Interfacial rheological experiments were run with several crude oils and modified seawater to see the effect of different ions on visco-elasticity of the crude oil-brine interface using an AR-G2 rheometer with a dual-wall ring fixture. Based on previous experimental results, carefully selected coreflooding experiments were run to evaluate differential pressure and oil recovery for each selected brine. Coreflooding experiments used Indiana Limestone at 25°C without aging to minimize changes in rock wettability.

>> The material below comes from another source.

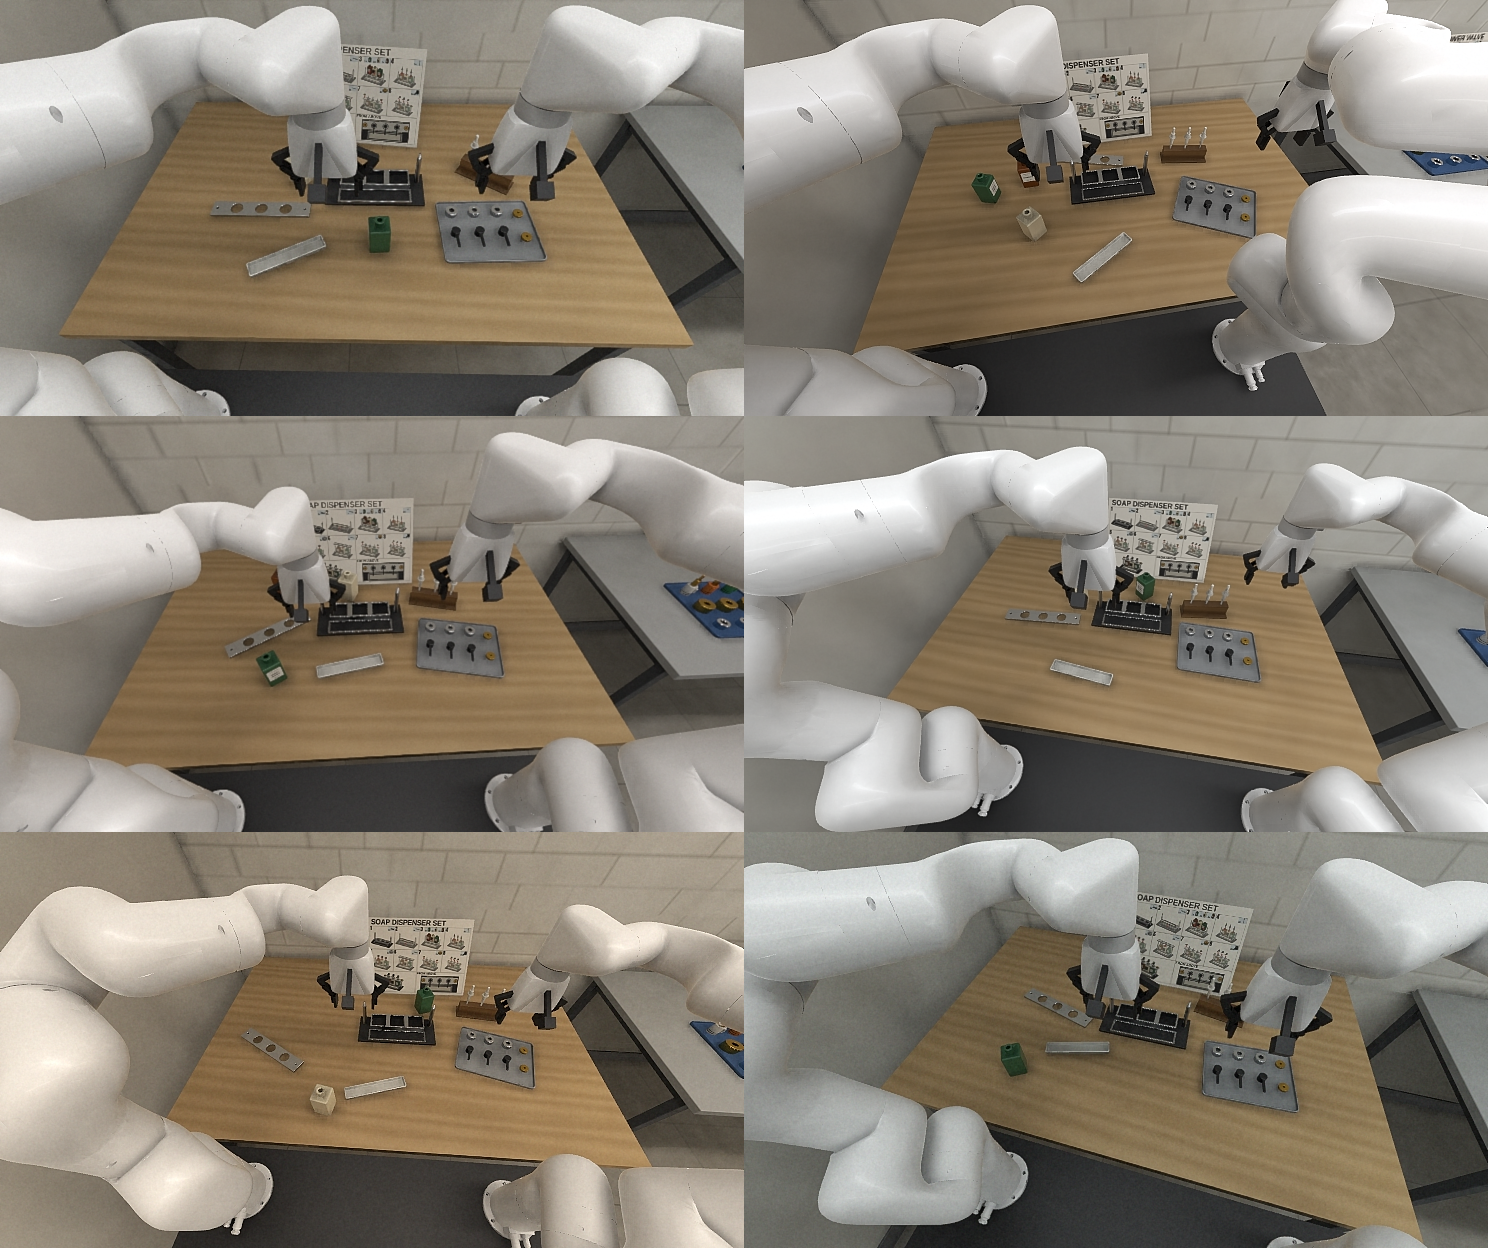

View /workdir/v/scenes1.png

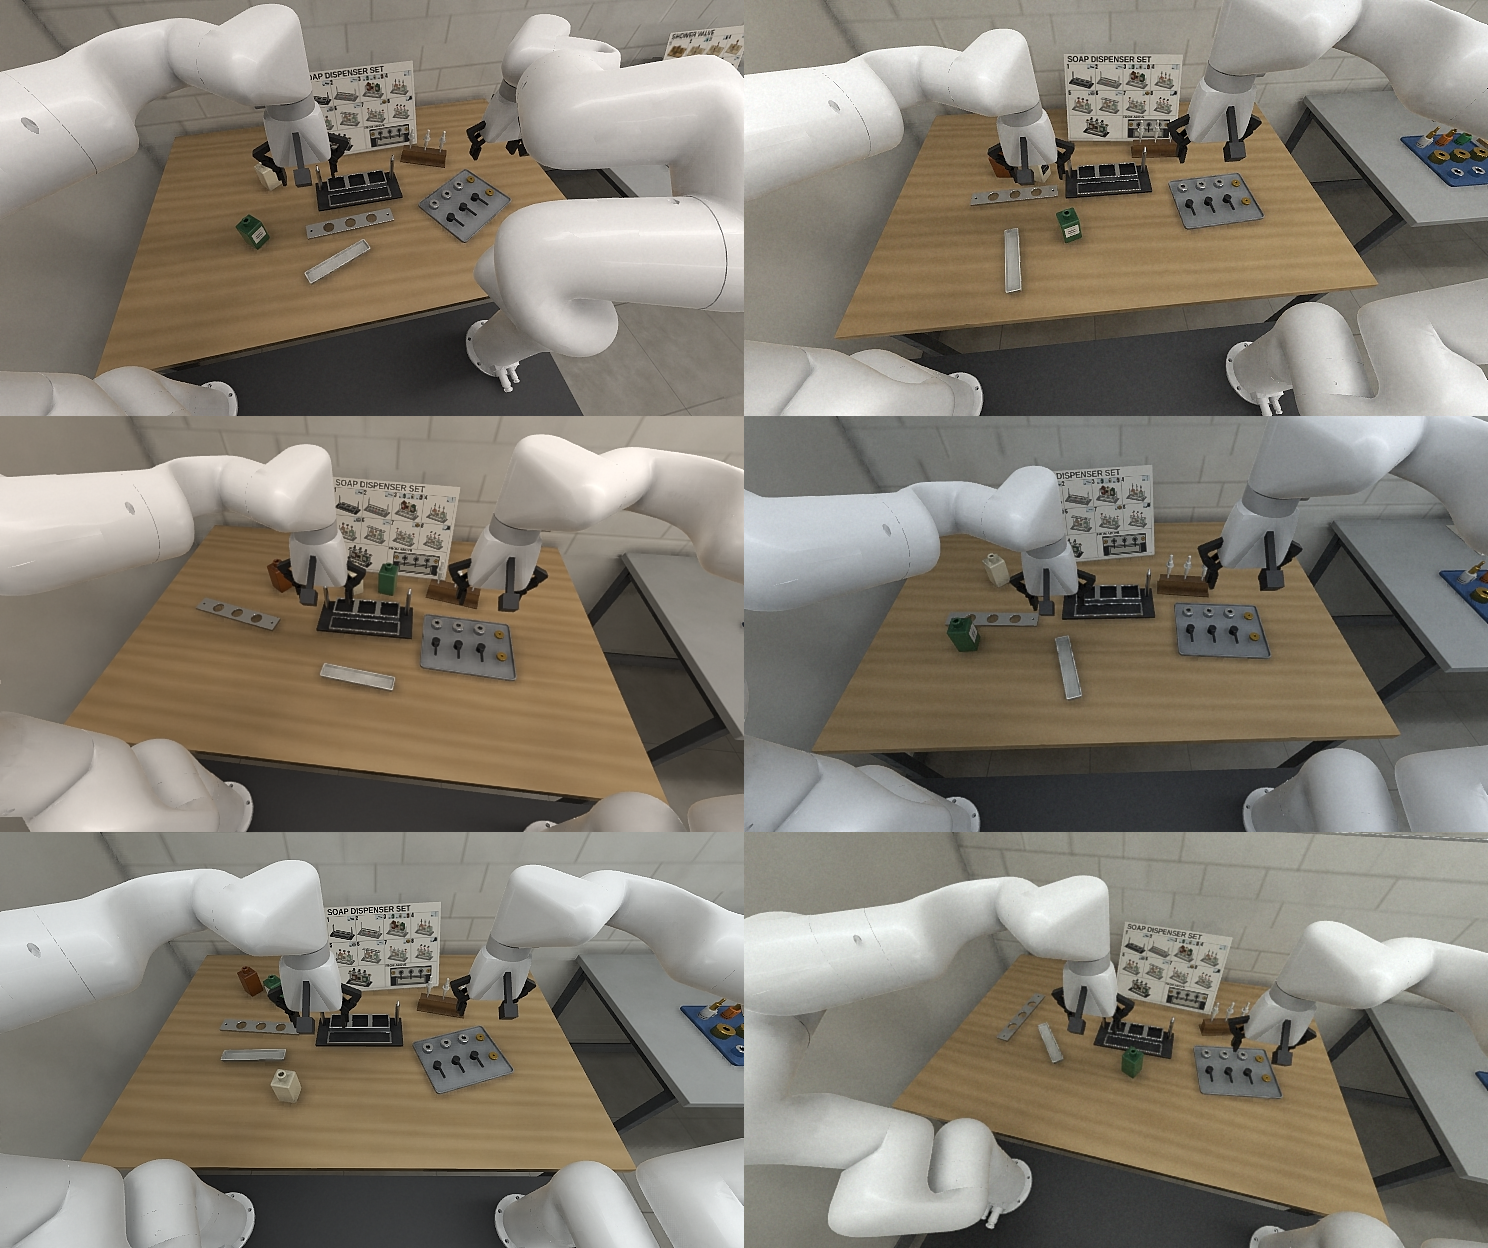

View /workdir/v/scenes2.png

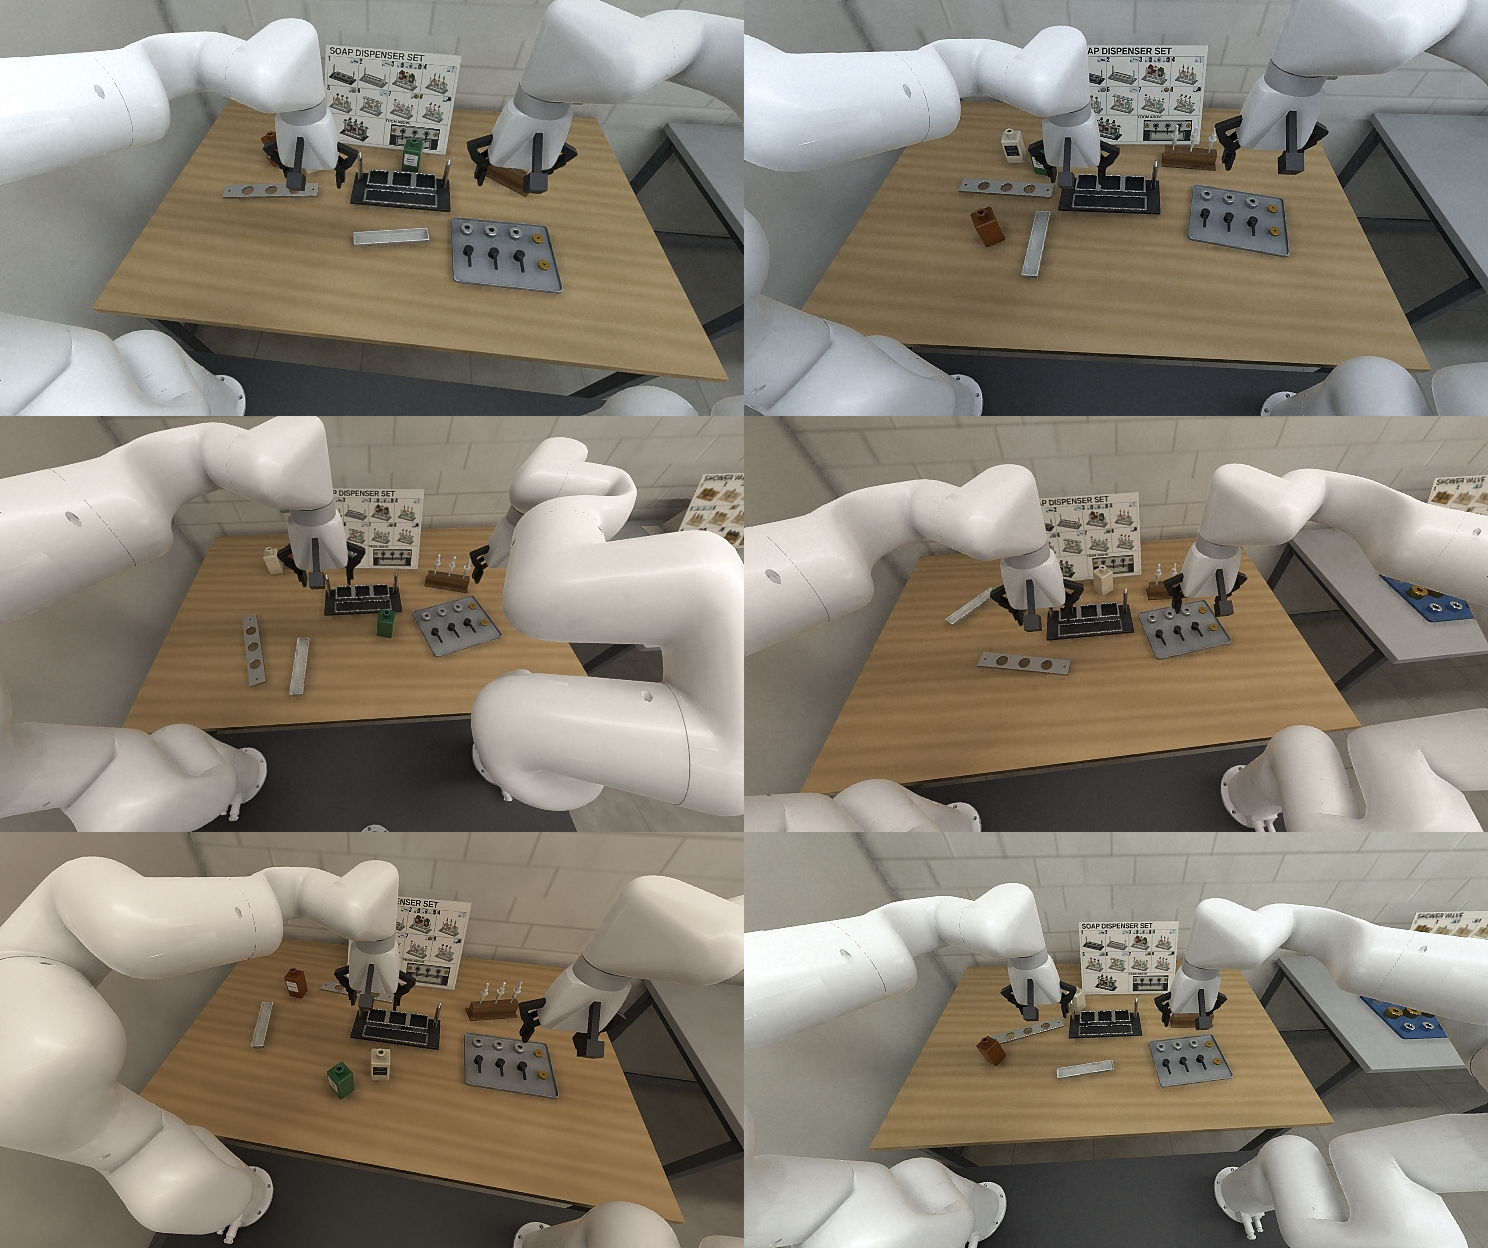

The interfacial rheological results show that the visco-elasticity of the crude oil-brine interface is higher for a low-salinity brine compared to a higher-salinity one when individual salts are used, e.g. NaCl or Na2SO4. The difference is more pronounced if ultralow salinities are compared. For the cases with salinity values similar to that of seawater, the effect of sulfate concentration in water on interfacial visco-elasticity is more noticeable. Coreflooding results show that brines with a higher visco-elasticity, corresponding to a higher sulfate concentration in the water injected, yield higher oil recovery factor that those with lower visco-elasticity, including the experiments with salinity lower than 50% of that of seawater. Brine-rock reactions were geochemically simulated to prevent injection conditions that could cause formation damage. Additionally, pH, electrical conductivity and total dissolved solid (TDS) were analyzed in the effluents. Results show that for the model rock used, brine composition does not change significantly from contact with rock surfaces. Since wettability alteration was minimized by use of low-temperature and short ageing time, recovery correlates better with changes in interfacial rheology. For results showing an apparent lack of correspondence with the interfacial rheological response, arguments based on ganglia dynamics might shed light on the observed recovery outcome.
Our findings reveal that the injection of water with sulfate can modify the fluid-fluid interactions and consequently the final oil recovery, so in some cases, low-salinity brine injection is not necessarily conducive to an increment in oil production. Findings also indicate that more characterization of the brine-crude oil interface should be carefully conducted as part of the screening of adjusted brine chemistry waterflooding.